Fomos pelo caminho esperto. Procure pelo "Sítio Ponta da Barra". Estacione lá. Pegue a trilha ao lado. Uma passarela de madeira atravessa o manguezal. Selvagem. Raízes por todo lado. A natureza manda. Você sai uns 500 metros depois, já na praia. Custo? Uma fração do valor do clube.
Rio da Barra é linda. O rio corta a areia até o mar. Falésias ao fundo. Silêncio. Em dia de semana, parece particular. Só você e o som do Atlântico.

Marte na Terra
Continue andando. Rumo à Praia do Taípe. O cenário muda. As falésias ficam vermelhas. Parece Marte.
Suba as falésias se tiver fôlego. O visual lá de cima é surreal. A costa se curva, o contraste da terra vermelha com o azul do mar. Fotos incríveis, mas o melhor é sentir-se pequeno diante da natureza.
Atenção: Não há quiosques do lado selvagem do rio. Leve água. Leve lanche. Não seja o iniciante pedindo gole para estranho.
Sul: Em Busca do Silêncio
Dia seguinte. Rumo ao Sul. Passamos pela Cabana do Pescador—reconstruída após a tempestade, super fotogênica—e seguimos.
Praia do Rio Verde é a mais popular. Estrutura, quiosques, gente. Consumo mínimo na faixa de R$100. Vale se quer serviço.
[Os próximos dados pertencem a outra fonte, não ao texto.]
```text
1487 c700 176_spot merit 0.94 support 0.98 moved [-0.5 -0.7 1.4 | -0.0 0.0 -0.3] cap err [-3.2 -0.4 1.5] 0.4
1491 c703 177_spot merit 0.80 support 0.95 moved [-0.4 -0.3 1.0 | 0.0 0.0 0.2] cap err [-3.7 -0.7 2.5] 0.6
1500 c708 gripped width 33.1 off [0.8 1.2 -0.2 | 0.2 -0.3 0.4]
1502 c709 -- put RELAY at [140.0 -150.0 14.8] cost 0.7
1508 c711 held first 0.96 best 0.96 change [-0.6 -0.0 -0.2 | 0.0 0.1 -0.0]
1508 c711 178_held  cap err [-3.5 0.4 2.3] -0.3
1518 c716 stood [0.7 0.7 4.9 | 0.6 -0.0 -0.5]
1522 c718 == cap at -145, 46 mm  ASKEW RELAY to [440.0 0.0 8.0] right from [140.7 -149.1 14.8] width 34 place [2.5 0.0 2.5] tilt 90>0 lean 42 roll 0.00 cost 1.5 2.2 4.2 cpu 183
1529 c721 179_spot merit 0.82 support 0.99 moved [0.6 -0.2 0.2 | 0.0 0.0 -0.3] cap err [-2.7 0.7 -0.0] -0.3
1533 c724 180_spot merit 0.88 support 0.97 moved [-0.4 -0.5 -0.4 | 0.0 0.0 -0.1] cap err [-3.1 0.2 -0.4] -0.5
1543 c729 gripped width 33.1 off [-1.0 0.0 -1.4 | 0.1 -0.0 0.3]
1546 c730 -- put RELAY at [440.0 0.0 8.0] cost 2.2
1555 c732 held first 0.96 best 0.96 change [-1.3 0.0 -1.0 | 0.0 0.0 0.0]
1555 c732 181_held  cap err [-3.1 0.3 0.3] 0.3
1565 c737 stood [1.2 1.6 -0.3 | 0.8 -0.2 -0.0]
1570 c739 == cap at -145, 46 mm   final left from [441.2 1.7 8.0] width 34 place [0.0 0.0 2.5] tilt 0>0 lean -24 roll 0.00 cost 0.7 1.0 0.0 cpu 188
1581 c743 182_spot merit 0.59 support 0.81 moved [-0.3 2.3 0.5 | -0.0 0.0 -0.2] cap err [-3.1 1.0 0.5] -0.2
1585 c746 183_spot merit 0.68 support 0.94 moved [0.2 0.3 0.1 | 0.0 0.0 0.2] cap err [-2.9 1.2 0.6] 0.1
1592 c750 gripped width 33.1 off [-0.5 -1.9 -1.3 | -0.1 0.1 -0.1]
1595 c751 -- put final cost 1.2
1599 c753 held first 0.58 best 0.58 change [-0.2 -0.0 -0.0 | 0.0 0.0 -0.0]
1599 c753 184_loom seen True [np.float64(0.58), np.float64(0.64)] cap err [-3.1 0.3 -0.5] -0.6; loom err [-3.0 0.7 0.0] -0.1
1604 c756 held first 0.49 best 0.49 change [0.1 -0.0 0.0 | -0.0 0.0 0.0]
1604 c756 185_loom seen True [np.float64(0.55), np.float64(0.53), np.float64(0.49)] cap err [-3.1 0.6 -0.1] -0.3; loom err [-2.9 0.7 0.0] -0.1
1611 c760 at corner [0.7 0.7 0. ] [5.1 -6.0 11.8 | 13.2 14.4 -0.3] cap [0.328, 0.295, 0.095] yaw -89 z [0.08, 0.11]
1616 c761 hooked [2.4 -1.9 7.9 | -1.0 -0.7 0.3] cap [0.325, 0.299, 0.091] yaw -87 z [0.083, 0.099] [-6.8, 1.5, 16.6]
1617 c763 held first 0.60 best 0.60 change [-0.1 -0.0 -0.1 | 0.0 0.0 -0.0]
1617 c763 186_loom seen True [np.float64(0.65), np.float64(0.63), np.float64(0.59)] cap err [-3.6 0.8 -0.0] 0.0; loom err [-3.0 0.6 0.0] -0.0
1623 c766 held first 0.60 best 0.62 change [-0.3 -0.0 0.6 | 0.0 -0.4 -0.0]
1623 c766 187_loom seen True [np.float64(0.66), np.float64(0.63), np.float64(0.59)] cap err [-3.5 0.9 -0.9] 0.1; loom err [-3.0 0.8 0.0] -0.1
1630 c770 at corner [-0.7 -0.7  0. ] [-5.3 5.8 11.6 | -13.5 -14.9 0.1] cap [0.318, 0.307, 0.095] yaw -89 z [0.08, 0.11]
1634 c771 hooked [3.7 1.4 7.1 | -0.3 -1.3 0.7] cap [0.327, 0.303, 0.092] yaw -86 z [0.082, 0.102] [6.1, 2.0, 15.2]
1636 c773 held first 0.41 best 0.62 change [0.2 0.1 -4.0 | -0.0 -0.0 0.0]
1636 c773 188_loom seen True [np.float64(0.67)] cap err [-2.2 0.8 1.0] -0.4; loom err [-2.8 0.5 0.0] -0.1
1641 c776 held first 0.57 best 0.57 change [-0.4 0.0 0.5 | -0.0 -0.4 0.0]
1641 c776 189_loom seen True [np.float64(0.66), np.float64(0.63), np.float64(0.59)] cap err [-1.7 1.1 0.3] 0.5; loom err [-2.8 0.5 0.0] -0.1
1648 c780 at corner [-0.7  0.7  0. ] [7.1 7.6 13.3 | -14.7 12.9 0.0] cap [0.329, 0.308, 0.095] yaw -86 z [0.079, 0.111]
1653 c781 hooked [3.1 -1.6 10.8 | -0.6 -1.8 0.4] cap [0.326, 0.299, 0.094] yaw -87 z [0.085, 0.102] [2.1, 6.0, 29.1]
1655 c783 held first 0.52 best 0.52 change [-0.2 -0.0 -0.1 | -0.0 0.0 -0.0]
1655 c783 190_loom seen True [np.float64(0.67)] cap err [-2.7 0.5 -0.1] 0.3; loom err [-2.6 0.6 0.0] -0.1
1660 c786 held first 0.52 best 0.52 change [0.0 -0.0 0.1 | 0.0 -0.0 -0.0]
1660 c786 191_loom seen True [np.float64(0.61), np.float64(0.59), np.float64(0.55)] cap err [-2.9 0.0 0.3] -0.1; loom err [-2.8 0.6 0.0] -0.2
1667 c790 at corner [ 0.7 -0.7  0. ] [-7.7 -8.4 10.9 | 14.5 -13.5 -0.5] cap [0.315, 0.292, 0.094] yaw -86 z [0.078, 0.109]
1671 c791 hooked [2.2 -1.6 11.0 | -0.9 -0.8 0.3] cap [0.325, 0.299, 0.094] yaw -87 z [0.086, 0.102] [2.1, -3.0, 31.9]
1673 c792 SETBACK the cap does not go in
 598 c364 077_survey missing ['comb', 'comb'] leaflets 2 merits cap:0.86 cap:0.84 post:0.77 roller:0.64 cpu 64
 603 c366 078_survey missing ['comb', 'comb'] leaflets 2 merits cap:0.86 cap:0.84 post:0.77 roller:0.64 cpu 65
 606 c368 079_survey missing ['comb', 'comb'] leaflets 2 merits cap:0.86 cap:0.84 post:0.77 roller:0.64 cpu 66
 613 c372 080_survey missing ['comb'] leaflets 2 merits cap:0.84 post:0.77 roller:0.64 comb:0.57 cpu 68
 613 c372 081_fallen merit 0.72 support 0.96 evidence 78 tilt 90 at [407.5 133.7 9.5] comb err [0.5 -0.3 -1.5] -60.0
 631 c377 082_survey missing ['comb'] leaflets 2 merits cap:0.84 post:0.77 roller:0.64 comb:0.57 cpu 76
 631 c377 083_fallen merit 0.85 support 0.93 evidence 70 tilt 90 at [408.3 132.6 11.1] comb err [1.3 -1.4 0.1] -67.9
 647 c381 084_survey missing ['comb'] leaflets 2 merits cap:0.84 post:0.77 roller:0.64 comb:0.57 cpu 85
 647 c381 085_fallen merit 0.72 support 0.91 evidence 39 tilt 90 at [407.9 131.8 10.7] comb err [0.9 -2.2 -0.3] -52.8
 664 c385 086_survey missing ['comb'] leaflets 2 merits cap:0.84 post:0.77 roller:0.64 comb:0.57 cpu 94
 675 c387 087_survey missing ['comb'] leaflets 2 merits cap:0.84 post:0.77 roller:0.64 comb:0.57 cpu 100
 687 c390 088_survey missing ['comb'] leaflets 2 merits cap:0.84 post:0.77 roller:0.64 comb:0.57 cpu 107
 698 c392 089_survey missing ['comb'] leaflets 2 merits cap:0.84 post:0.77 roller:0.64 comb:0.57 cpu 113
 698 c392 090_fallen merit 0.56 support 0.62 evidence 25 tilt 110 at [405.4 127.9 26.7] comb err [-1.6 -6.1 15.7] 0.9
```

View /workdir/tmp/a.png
Seguimos andando. Uns 30, 35 minutos. Chegamos à Praia de Itapororoca. Aqui é o ponto. Pouca gente. Mais coqueiros. Na maré baixa, formam-se piscinas naturais. Bem mais vazia que as principais. Se tiver disposição, vá até Itaquena. Mas Itapororoca já valeu.
Onde Ficar
Você precisa de uma base. Trancoso pode acabar com seu orçamento se não cuidar. Ficamos na Pousada Cajueiro. Nota 4,7. Vale cada centavo.
Muito verde, arejada, piscina. Café da manhã é banquete—tapioca, omelete, bolo, frutas. Equipe trata como família. Dois minutos da trilha para a praia, cinco de carro até o Quadrado. Diárias a partir de R$400. Para Trancoso, é achado.
O Desafio Final
Trancoso é perigoso. Não pela segurança, mas pelo padrão que cria. Depois de ver as falésias vermelhas e o sol batendo no Quadrado, qualquer vila de praia parece pouco.
Então, meu desafio: não reserve só resort para ficar na piscina. Saia. Ande pelas trilhas de terra. Descubra os manguezais. Coma o pão local. Suor nas falésias.
O Brasil está te esperando. Vai encarar?